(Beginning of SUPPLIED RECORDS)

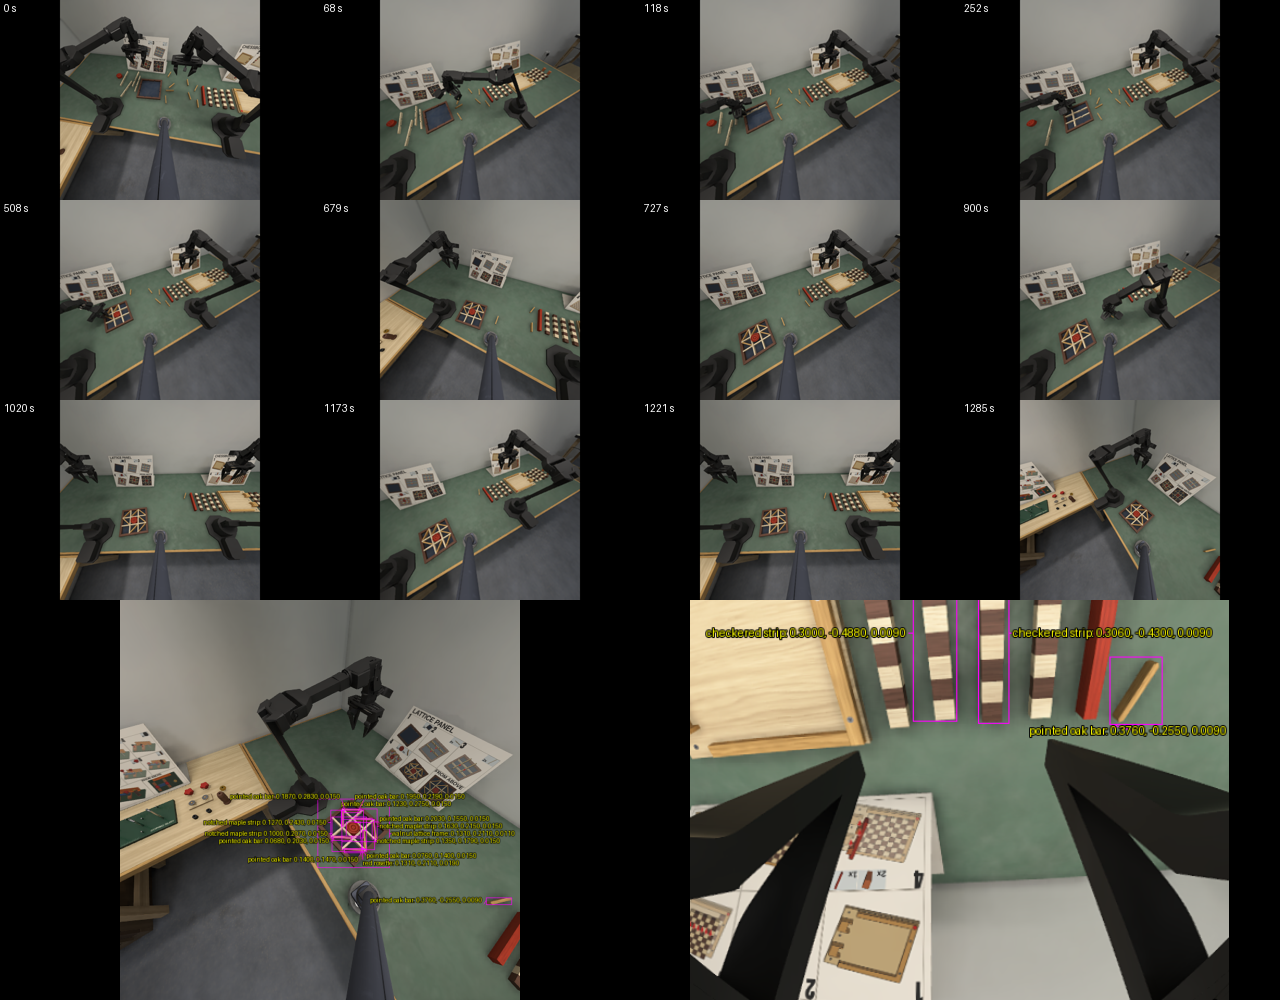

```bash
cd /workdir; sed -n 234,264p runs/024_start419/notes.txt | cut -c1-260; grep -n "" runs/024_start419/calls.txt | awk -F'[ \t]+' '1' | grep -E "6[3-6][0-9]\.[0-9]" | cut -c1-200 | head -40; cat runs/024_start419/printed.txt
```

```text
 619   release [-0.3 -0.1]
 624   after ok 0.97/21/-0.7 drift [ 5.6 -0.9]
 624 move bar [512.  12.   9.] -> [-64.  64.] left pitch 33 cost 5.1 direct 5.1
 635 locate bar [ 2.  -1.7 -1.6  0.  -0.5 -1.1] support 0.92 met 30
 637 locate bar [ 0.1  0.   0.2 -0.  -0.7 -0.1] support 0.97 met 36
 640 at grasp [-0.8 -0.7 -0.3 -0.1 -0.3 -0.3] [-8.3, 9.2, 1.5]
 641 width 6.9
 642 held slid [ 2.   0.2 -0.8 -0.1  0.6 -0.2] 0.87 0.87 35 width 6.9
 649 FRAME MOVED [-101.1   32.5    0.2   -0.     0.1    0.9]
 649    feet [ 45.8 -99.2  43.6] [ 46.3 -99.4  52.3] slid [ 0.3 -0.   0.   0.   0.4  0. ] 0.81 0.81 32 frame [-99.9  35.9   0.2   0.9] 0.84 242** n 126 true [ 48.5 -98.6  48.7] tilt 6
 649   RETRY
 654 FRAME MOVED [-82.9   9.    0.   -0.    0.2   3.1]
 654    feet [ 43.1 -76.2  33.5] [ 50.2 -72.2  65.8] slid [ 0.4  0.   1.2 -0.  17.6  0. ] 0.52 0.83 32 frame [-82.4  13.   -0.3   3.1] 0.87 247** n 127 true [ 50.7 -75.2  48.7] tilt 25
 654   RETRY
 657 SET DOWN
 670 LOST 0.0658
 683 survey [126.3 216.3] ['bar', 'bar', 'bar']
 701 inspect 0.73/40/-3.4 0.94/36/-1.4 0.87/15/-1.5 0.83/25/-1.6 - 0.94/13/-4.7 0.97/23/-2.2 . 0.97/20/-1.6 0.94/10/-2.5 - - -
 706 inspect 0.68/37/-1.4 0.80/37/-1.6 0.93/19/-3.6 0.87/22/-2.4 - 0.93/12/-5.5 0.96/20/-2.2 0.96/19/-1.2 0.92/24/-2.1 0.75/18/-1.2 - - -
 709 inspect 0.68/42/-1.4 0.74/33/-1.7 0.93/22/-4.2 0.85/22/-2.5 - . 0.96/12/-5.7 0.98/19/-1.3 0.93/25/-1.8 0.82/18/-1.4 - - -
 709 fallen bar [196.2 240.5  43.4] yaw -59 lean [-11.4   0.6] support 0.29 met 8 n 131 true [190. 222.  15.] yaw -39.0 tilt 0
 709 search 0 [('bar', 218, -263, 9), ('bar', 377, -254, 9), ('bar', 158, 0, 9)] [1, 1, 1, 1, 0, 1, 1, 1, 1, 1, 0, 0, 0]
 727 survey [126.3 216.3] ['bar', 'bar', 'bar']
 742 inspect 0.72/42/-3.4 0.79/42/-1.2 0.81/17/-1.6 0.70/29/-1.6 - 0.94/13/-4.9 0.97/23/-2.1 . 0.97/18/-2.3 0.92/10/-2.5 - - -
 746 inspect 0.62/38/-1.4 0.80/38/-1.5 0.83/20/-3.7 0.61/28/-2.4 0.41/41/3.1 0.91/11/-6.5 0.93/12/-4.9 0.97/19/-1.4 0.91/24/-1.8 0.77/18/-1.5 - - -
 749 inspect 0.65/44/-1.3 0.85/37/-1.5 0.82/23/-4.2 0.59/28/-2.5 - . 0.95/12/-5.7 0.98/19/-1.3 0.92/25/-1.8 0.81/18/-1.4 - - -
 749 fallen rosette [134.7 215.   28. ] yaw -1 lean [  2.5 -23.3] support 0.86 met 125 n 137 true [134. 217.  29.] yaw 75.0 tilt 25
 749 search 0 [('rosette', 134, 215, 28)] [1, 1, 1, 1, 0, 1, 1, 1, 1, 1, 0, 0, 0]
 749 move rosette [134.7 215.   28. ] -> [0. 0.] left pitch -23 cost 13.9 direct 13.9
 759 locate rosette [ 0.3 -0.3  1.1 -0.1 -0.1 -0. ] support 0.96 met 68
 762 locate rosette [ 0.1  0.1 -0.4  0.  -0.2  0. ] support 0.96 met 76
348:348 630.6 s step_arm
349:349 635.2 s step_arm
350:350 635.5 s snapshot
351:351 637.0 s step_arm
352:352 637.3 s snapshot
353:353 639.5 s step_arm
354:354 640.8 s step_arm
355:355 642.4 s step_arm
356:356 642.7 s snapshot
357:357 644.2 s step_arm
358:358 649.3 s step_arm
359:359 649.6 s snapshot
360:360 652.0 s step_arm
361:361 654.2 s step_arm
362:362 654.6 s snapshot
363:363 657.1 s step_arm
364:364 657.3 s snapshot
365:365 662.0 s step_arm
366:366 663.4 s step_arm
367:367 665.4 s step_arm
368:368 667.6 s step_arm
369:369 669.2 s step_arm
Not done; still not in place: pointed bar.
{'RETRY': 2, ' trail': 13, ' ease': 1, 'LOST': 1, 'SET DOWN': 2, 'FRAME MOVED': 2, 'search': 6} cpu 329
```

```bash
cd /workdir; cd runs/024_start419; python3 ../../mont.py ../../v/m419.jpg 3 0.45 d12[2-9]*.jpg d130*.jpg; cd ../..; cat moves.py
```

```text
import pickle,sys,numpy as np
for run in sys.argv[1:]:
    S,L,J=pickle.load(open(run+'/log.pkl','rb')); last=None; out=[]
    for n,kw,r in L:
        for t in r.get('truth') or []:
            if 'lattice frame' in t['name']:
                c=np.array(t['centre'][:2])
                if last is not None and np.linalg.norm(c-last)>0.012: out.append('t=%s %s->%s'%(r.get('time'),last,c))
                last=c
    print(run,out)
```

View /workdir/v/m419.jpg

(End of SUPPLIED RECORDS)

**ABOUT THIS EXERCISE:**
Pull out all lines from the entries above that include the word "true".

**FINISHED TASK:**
 649    feet [ 45.8 -99.2  43.6] [ 46.3 -99.4  52.3] slid [ 0.3 -0.   0.   0.   0.4  0. ] 0.81 0.81 32 frame [-99.9  35.9   0.2   0.9] 0.84 242** n 126 true [ 48.5 -98.6  48.7] tilt 6
 654    feet [ 43.1 -76.2  33.5] [ 50.2 -72.2  65.8] slid [ 0.4  0.   1.2 -0.  17.6  0. ] 0.52 0.83 32 frame [-82.4  13.   -0.3   3.1] 0.87 247** n 127 true [ 50.7 -75.2  48.7] tilt 25
 709 fallen bar [196.2 240.5  43.4] yaw -59 lean [-11.4   0.6] support 0.29 met 8 n 131 true [190. 222.  15.] yaw -39.0 tilt 0
 749 fallen rosette [134.7 215.   28. ] yaw -1 lean [  2.5 -23.3] support 0.86 met 125 n 137 true [134. 217.  29.] yaw 75.0 tilt 25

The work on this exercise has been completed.